Today, I am a stay-at-home mom to 4 kids - 3 boys and a very spoiled baby girl - living in suburban Denver.  Money is still tight but we are no longer so young.  In 2011 I was diagnosed with a Mood Disorder.  In 2012, my husband was diagnosed with Temporal Lobe Epilepsy.  Our eldest child continues to defy diagnosis, but has a collage of features from the Autism Spectrum and likely Mood Disorder.  The challenges we have faced in the last 10 years have been, at times, more than we thought we could survive, but I am no longer naive enough to expect that the hardest days are behind us.  I fully expect that the biggest challenges may be yet to come.  This no longer terrifies me.

In the last ten years I have learned that I have a deeper well of strength than I would ever have believed possible, and a network of friends and loved ones standing at the ready to cushion my fall.  I have learned that my marriage can survive the crucible of life; for better or for worse are no longer esoteric concepts, but the realities of a life together that we continue to build and nurture every day.  I have learned that I can be imperfect, even fractured, and still be a worthy soul.  I have learned that our imperfections are what make us real.

My name is MeL and I am a mother, a writer, an artist, a baker, a cook, a yarn geek, a great friend, a terrible dancer, a confirmed weirdo and (I hope) a pretty decent person.

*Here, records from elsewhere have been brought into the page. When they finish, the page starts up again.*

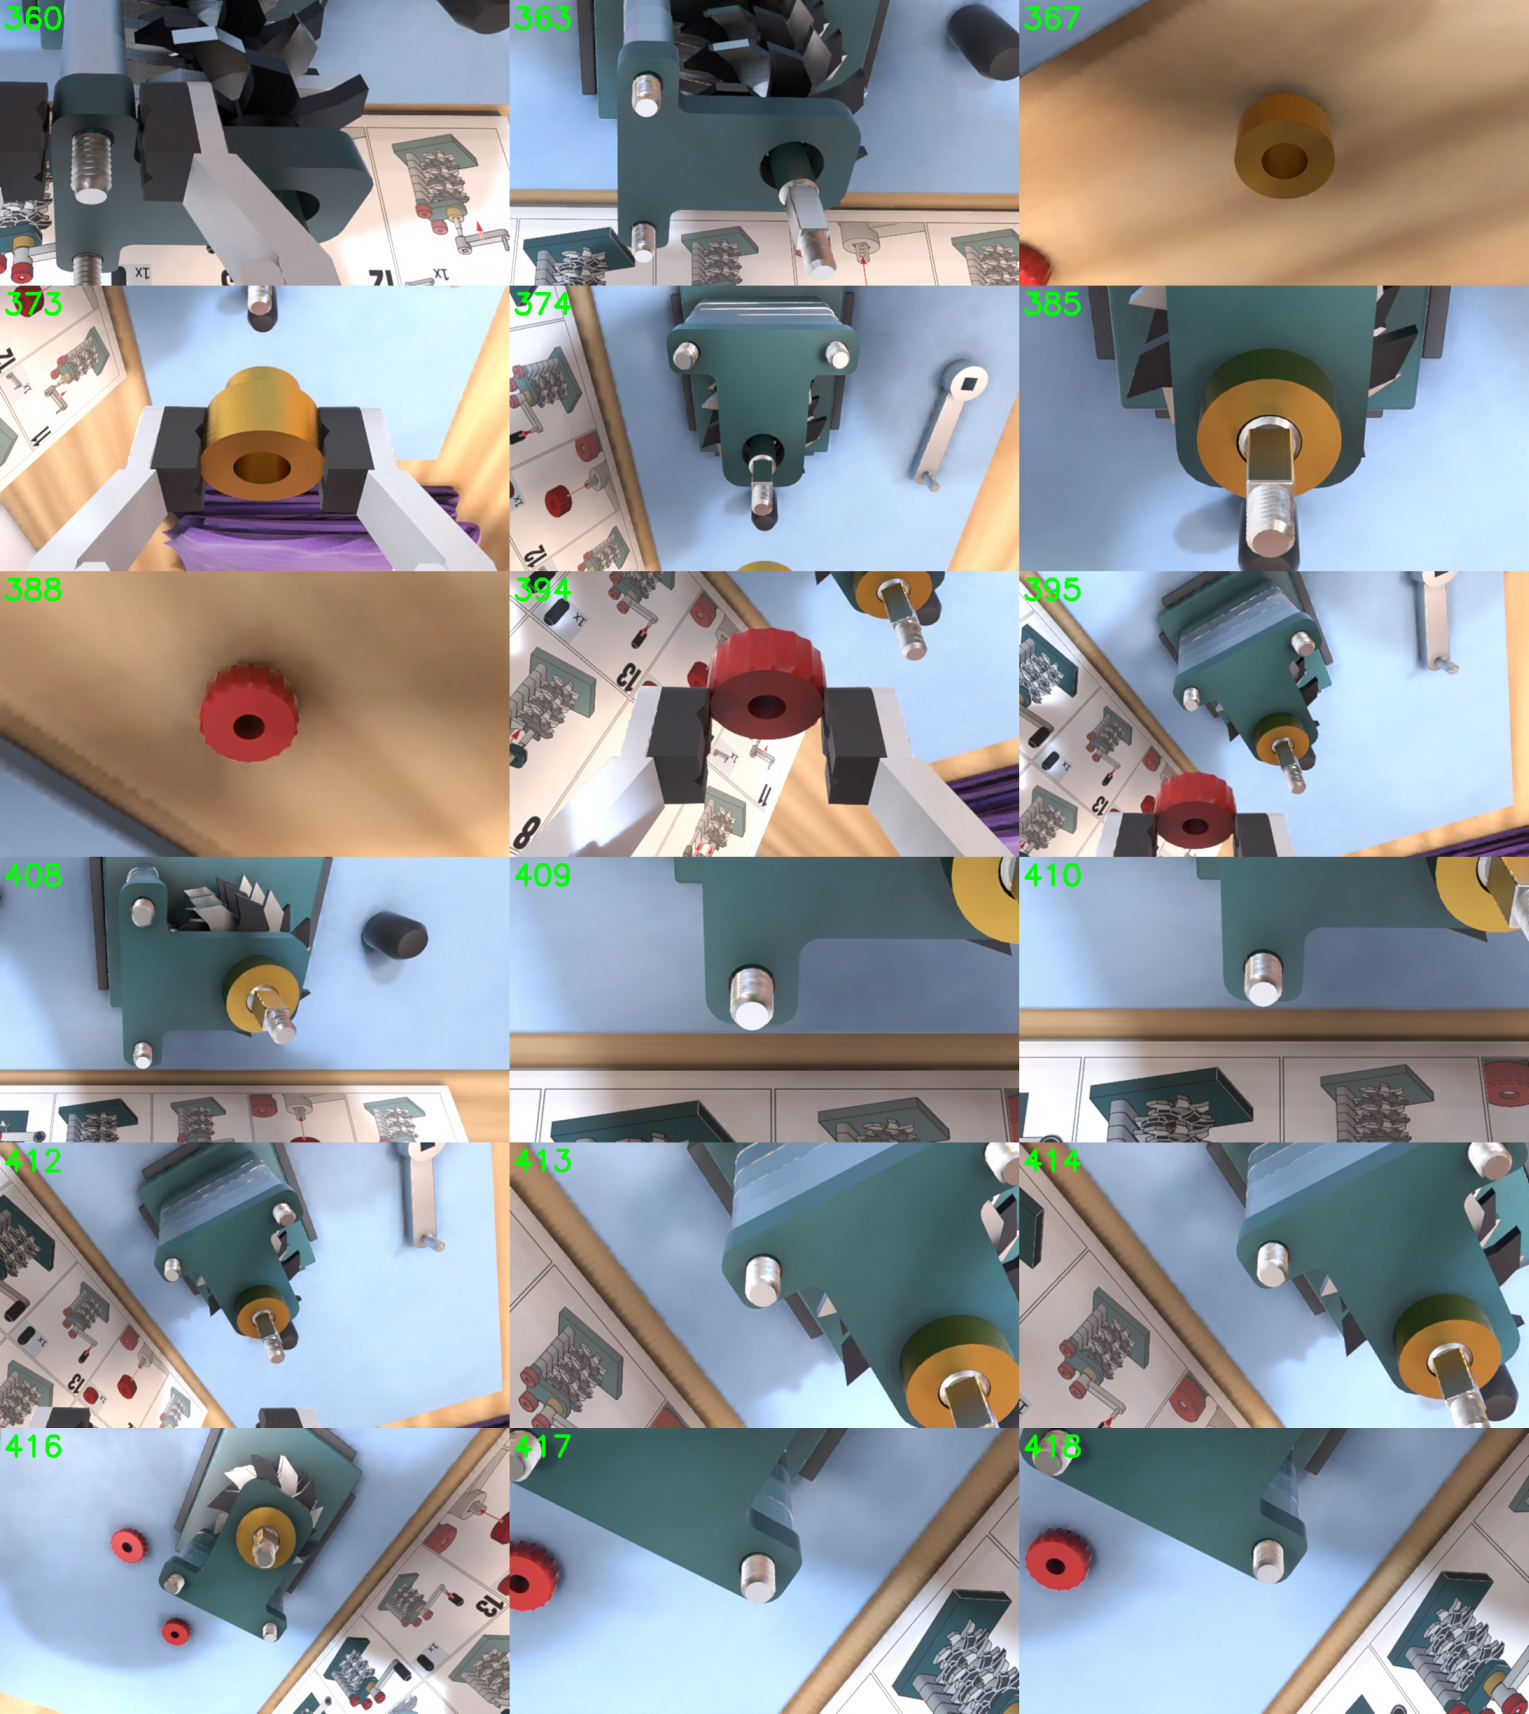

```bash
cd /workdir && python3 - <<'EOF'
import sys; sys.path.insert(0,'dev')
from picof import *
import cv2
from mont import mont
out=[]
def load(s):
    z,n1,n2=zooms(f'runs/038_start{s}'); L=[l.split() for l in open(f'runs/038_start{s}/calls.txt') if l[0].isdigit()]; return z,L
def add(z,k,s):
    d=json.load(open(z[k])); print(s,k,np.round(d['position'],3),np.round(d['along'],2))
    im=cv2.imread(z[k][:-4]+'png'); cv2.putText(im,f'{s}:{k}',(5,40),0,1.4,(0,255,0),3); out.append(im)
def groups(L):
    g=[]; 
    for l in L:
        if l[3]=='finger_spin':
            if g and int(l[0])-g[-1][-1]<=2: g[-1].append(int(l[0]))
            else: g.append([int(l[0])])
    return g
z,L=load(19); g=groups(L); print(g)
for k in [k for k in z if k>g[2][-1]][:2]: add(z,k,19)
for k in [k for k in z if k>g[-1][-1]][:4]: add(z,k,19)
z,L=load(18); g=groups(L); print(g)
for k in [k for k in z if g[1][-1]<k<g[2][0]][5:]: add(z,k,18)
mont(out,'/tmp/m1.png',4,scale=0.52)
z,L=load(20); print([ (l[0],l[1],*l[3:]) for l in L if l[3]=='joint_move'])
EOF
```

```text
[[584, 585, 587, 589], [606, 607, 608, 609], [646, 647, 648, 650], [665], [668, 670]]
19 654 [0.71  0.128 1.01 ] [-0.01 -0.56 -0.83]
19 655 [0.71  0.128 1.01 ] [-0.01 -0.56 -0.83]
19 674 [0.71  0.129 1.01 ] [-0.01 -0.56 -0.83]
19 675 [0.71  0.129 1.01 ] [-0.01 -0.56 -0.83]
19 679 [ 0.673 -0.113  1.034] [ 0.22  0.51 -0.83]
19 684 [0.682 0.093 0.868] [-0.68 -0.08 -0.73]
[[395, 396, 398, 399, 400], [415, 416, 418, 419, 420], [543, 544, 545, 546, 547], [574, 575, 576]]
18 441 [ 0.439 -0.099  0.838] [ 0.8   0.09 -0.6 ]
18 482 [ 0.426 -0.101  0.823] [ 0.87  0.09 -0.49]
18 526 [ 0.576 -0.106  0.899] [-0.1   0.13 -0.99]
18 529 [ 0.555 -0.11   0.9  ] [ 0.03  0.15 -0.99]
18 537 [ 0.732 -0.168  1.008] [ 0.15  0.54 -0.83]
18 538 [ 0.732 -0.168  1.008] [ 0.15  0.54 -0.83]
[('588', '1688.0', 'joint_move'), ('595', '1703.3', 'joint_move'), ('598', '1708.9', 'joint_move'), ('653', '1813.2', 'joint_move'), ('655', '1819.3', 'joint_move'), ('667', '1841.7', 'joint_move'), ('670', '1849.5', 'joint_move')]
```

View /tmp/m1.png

Ten years is forever and a blink.  If you were with me for any of the last ten, I thank you and invite you to continue this journey with me.  If you're new here - Hello! It's lovely to meet you and you look spectacular today.

Wake Up And Go

It's... been a while.  Things have changed around here.  Actually, the "here" has changed around here.  We moved last summer from our small town home outside DC to the urban-ish jungle of Greater Denver.  Oh, and we had another baby! A GIRL one!  Apparently we finally figured out how to make those!

Clearly my articulation is lacking at this moment in time.  I want to make rash promises about how THIS time I'm back for good, and THIS time I'll be full of wit and wisdom and fabulous insight, but we both know that would be premature.  I propose we take it slow.  We can get to know each other again (or for the first time) little by little.  We've both changed, right? I mean, now I'm a mother of four.  I'm still running, still cooking, and still really, really bad at laundry. I have  special needs child, a husband with epilepsy (Surprise! I'll tell you about it some time!) and a lot more gray hair.

I'm also still pretty nuts, but hopefully in a good way.